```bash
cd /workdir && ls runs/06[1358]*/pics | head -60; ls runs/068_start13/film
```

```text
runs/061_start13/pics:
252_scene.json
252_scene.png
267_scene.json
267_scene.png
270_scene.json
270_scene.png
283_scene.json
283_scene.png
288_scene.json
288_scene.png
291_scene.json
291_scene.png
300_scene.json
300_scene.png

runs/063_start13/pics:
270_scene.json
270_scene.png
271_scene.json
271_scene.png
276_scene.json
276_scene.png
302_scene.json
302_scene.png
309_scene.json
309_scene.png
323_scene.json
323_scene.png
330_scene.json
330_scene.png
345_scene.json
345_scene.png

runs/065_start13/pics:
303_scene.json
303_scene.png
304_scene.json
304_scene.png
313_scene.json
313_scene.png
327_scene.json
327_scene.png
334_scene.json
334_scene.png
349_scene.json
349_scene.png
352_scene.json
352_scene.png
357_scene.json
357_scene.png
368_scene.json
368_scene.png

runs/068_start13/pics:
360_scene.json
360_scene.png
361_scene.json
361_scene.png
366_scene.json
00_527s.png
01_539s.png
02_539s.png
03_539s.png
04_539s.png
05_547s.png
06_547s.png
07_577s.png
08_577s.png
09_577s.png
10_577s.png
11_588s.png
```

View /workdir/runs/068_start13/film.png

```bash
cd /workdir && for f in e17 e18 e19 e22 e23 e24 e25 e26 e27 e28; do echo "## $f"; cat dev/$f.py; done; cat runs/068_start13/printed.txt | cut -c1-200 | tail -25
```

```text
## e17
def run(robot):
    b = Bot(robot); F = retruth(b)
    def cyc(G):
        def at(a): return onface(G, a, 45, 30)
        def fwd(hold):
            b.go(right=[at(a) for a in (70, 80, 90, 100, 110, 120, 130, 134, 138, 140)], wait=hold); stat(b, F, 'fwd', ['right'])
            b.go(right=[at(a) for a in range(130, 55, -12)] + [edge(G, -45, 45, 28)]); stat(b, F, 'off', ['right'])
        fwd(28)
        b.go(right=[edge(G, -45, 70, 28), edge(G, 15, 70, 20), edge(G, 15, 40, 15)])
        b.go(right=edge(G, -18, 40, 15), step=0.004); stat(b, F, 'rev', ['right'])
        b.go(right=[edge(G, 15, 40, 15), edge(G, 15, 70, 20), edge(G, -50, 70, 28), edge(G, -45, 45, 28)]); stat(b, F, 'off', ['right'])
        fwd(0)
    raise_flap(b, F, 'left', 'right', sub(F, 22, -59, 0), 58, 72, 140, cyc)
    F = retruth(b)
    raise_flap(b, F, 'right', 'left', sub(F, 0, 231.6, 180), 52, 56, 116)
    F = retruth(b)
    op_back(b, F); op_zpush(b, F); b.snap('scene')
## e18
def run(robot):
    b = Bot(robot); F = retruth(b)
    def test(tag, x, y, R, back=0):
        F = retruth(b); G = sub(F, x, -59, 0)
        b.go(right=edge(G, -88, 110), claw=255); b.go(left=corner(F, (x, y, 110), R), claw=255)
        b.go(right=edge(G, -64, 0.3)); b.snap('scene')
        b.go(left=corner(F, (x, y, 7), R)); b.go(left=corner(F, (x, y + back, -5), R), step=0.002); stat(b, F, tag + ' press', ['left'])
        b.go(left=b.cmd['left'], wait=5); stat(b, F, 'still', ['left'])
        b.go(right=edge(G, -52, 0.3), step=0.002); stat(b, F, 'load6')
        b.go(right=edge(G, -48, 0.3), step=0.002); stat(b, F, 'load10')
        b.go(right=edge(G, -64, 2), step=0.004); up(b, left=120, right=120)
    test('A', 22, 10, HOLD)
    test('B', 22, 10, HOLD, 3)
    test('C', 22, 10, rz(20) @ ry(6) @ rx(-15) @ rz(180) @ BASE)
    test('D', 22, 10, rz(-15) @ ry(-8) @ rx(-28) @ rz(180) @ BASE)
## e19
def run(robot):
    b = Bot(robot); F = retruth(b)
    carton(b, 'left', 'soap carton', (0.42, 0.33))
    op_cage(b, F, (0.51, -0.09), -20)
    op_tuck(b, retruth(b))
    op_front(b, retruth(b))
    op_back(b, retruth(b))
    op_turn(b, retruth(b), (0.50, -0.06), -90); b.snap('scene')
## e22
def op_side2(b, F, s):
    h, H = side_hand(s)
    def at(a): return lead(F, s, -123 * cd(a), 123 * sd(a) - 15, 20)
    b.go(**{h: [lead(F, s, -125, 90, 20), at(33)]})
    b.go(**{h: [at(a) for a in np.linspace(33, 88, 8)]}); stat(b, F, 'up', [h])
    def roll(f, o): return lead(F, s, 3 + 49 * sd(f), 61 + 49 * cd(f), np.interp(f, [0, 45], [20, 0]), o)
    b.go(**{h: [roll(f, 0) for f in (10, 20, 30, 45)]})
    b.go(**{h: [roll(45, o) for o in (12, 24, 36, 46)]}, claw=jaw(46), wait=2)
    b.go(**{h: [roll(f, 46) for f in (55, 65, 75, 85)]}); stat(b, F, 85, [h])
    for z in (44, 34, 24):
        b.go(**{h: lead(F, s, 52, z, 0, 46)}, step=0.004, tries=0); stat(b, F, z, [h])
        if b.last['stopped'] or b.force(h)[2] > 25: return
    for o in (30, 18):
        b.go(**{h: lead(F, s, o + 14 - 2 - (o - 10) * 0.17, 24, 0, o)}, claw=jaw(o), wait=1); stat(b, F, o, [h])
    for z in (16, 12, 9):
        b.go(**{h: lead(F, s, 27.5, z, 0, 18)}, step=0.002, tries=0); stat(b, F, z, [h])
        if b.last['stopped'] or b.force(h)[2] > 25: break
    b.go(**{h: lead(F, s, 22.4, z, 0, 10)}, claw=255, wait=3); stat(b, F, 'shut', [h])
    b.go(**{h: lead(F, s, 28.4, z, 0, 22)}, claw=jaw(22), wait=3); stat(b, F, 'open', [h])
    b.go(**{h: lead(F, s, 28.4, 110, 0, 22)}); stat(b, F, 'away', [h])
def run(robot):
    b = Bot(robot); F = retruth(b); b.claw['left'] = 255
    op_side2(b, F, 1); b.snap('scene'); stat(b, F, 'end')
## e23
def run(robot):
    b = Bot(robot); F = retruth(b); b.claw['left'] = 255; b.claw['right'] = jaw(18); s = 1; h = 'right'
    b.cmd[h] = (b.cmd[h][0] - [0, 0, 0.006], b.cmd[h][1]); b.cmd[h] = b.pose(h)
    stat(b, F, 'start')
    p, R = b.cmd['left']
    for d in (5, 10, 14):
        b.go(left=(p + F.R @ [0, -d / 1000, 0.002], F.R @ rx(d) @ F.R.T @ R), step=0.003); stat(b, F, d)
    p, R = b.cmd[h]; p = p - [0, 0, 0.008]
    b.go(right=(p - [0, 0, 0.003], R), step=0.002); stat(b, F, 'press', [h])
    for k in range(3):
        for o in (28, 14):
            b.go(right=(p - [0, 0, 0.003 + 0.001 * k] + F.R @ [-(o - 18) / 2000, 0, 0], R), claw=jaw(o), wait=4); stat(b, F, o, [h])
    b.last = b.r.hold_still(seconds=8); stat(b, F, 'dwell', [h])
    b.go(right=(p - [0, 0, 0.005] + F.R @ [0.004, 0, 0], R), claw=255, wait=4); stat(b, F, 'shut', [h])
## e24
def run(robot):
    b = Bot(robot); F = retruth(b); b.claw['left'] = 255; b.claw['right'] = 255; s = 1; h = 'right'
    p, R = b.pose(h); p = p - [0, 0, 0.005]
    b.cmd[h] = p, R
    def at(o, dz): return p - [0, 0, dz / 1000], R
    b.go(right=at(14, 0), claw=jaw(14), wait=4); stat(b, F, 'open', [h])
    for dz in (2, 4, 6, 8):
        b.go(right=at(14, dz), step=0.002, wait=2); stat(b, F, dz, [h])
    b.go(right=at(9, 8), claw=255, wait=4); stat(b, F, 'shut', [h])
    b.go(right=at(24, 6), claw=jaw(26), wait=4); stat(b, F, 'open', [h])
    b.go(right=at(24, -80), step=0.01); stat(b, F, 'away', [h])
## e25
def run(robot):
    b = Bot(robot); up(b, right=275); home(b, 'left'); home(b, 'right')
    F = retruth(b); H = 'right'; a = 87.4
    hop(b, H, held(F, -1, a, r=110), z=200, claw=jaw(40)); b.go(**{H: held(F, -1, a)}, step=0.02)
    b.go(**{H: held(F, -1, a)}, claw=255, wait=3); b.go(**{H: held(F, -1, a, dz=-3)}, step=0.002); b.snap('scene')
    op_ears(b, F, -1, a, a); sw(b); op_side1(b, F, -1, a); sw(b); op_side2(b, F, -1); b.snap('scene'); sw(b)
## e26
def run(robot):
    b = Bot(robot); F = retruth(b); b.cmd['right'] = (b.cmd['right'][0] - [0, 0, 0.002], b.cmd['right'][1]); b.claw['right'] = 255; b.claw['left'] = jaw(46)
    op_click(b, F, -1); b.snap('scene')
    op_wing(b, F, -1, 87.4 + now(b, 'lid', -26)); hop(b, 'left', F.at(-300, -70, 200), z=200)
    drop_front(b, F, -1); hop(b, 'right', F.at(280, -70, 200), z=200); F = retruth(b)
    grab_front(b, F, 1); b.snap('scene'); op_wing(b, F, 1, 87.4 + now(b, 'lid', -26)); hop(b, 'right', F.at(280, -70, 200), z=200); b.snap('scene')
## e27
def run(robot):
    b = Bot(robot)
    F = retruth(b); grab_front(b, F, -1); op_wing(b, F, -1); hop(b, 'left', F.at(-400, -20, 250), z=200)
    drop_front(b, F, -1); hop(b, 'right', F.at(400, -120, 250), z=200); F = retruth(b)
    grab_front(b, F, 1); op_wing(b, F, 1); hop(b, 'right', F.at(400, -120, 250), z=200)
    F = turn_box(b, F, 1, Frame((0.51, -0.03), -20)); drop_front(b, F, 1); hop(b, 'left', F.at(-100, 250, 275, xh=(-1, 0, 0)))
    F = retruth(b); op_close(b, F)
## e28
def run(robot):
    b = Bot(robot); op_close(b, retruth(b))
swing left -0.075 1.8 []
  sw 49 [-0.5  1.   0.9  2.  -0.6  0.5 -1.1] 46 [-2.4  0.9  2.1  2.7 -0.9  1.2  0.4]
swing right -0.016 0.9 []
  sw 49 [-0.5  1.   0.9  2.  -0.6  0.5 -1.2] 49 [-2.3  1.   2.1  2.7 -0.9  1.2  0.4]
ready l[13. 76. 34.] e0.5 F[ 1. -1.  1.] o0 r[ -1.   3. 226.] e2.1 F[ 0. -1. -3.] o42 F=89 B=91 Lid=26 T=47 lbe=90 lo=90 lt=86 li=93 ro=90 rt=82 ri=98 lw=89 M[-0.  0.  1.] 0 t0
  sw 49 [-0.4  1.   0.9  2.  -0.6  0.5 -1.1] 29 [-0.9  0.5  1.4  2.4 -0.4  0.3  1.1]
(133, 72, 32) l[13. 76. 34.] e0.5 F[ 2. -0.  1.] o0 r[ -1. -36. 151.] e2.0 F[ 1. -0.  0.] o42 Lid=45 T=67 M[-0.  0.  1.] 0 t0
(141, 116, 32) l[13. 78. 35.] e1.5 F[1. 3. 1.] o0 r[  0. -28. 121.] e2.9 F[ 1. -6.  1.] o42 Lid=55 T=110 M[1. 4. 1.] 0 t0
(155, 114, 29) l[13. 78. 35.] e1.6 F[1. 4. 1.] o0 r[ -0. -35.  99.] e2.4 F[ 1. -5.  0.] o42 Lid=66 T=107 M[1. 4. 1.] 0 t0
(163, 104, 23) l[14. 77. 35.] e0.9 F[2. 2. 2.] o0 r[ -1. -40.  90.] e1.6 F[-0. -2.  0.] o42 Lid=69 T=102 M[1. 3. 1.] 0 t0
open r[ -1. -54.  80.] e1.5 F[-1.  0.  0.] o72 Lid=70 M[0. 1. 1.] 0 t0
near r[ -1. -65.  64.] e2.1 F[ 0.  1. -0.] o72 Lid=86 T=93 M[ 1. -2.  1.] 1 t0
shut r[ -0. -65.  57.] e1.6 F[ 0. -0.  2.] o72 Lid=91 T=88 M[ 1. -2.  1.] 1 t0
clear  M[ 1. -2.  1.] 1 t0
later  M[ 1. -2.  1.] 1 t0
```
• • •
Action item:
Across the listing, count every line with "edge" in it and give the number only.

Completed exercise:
9